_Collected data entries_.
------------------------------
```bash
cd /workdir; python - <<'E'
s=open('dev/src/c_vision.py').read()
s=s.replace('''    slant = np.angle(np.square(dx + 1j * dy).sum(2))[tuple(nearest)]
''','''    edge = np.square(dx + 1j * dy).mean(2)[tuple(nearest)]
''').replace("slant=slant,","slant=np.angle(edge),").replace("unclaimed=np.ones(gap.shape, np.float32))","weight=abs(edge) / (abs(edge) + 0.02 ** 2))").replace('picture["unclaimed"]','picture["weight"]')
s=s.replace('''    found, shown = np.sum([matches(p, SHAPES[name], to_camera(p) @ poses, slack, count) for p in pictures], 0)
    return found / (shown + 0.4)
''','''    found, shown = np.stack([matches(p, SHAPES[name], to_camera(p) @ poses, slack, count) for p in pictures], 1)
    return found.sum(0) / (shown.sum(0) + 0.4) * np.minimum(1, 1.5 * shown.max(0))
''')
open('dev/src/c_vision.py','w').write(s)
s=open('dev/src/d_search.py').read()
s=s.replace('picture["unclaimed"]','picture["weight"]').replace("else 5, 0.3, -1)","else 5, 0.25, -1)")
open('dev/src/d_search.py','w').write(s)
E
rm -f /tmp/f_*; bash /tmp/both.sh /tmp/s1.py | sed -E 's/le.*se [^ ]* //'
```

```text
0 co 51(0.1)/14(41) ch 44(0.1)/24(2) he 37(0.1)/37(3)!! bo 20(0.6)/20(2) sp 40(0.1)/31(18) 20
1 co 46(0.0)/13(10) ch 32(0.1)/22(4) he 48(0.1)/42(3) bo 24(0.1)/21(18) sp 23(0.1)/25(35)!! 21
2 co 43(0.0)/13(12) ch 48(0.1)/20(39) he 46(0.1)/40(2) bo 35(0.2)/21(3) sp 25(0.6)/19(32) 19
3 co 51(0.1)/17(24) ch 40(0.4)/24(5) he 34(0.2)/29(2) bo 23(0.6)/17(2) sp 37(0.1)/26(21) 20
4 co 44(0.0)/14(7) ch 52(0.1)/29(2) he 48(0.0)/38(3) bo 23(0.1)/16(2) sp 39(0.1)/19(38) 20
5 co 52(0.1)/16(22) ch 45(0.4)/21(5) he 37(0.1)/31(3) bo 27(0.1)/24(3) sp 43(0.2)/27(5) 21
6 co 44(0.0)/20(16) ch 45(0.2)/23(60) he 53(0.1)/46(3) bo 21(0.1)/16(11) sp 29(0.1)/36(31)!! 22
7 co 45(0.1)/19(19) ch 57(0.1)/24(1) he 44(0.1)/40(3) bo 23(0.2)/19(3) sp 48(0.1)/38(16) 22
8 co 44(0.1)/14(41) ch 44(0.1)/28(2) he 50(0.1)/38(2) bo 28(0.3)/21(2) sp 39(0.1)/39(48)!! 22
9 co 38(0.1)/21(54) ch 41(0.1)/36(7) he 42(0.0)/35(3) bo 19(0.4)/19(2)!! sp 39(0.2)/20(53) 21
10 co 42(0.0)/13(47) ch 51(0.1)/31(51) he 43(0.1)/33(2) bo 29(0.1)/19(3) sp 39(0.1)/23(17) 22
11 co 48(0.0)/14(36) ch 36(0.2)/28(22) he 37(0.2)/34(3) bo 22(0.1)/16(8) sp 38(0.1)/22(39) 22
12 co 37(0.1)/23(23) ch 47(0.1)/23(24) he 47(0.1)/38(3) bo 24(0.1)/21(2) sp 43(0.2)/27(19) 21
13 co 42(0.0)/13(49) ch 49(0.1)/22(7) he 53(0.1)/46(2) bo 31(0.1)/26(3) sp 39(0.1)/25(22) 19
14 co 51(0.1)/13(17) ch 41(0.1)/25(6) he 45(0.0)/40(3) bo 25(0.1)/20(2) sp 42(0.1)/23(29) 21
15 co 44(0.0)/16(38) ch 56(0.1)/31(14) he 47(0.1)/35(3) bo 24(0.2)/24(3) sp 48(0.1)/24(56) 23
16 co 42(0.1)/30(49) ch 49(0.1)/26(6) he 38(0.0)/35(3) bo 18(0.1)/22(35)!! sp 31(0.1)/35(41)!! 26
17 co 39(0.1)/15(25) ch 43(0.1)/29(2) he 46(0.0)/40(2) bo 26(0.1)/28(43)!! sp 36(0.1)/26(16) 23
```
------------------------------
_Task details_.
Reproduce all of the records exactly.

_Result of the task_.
```bash
cd /workdir; python - <<'E'
s=open('dev/src/c_vision.py').read()
s=s.replace('''    slant = np.angle(np.square(dx + 1j * dy).sum(2))[tuple(nearest)]
''','''    edge = np.square(dx + 1j * dy).mean(2)[tuple(nearest)]
''').replace("slant=slant,","slant=np.angle(edge),").replace("unclaimed=np.ones(gap.shape, np.float32))","weight=abs(edge) / (abs(edge) + 0.02 ** 2))").replace('picture["unclaimed"]','picture["weight"]')
s=s.replace('''    found, shown = np.sum([matches(p, SHAPES[name], to_camera(p) @ poses, slack, count) for p in pictures], 0)
    return found / (shown + 0.4)
''','''    found, shown = np.stack([matches(p, SHAPES[name], to_camera(p) @ poses, slack, count) for p in pictures], 1)
    return found.sum(0) / (shown.sum(0) + 0.4) * np.minimum(1, 1.5 * shown.max(0))
''')
open('dev/src/c_vision.py','w').write(s)
s=open('dev/src/d_search.py').read()
s=s.replace('picture["unclaimed"]','picture["weight"]').replace("else 5, 0.3, -1)","else 5, 0.25, -1)")
open('dev/src/d_search.py','w').write(s)
E
rm -f /tmp/f_*; bash /tmp/both.sh /tmp/s1.py | sed -E 's/le.*se [^ ]* //'
```

```text
0 co 51(0.1)/14(41) ch 44(0.1)/24(2) he 37(0.1)/37(3)!! bo 20(0.6)/20(2) sp 40(0.1)/31(18) 20
1 co 46(0.0)/13(10) ch 32(0.1)/22(4) he 48(0.1)/42(3) bo 24(0.1)/21(18) sp 23(0.1)/25(35)!! 21
2 co 43(0.0)/13(12) ch 48(0.1)/20(39) he 46(0.1)/40(2) bo 35(0.2)/21(3) sp 25(0.6)/19(32) 19
3 co 51(0.1)/17(24) ch 40(0.4)/24(5) he 34(0.2)/29(2) bo 23(0.6)/17(2) sp 37(0.1)/26(21) 20
4 co 44(0.0)/14(7) ch 52(0.1)/29(2) he 48(0.0)/38(3) bo 23(0.1)/16(2) sp 39(0.1)/19(38) 20
5 co 52(0.1)/16(22) ch 45(0.4)/21(5) he 37(0.1)/31(3) bo 27(0.1)/24(3) sp 43(0.2)/27(5) 21
6 co 44(0.0)/20(16) ch 45(0.2)/23(60) he 53(0.1)/46(3) bo 21(0.1)/16(11) sp 29(0.1)/36(31)!! 22
7 co 45(0.1)/19(19) ch 57(0.1)/24(1) he 44(0.1)/40(3) bo 23(0.2)/19(3) sp 48(0.1)/38(16) 22
8 co 44(0.1)/14(41) ch 44(0.1)/28(2) he 50(0.1)/38(2) bo 28(0.3)/21(2) sp 39(0.1)/39(48)!! 22
9 co 38(0.1)/21(54) ch 41(0.1)/36(7) he 42(0.0)/35(3) bo 19(0.4)/19(2)!! sp 39(0.2)/20(53) 21
10 co 42(0.0)/13(47) ch 51(0.1)/31(51) he 43(0.1)/33(2) bo 29(0.1)/19(3) sp 39(0.1)/23(17) 22
11 co 48(0.0)/14(36) ch 36(0.2)/28(22) he 37(0.2)/34(3) bo 22(0.1)/16(8) sp 38(0.1)/22(39) 22
12 co 37(0.1)/23(23) ch 47(0.1)/23(24) he 47(0.1)/38(3) bo 24(0.1)/21(2) sp 43(0.2)/27(19) 21
13 co 42(0.0)/13(49) ch 49(0.1)/22(7) he 53(0.1)/46(2) bo 31(0.1)/26(3) sp 39(0.1)/25(22) 19
14 co 51(0.1)/13(17) ch 41(0.1)/25(6) he 45(0.0)/40(3) bo 25(0.1)/20(2) sp 42(0.1)/23(29) 21
15 co 44(0.0)/16(38) ch 56(0.1)/31(14) he 47(0.1)/35(3) bo 24(0.2)/24(3) sp 48(0.1)/24(56) 23
16 co 42(0.1)/30(49) ch 49(0.1)/26(6) he 38(0.0)/35(3) bo 18(0.1)/22(35)!! sp 31(0.1)/35(41)!! 26
17 co 39(0.1)/15(25) ch 43(0.1)/29(2) he 46(0.0)/40(2) bo 26(0.1)/28(43)!! sp 36(0.1)/26(16) 23
```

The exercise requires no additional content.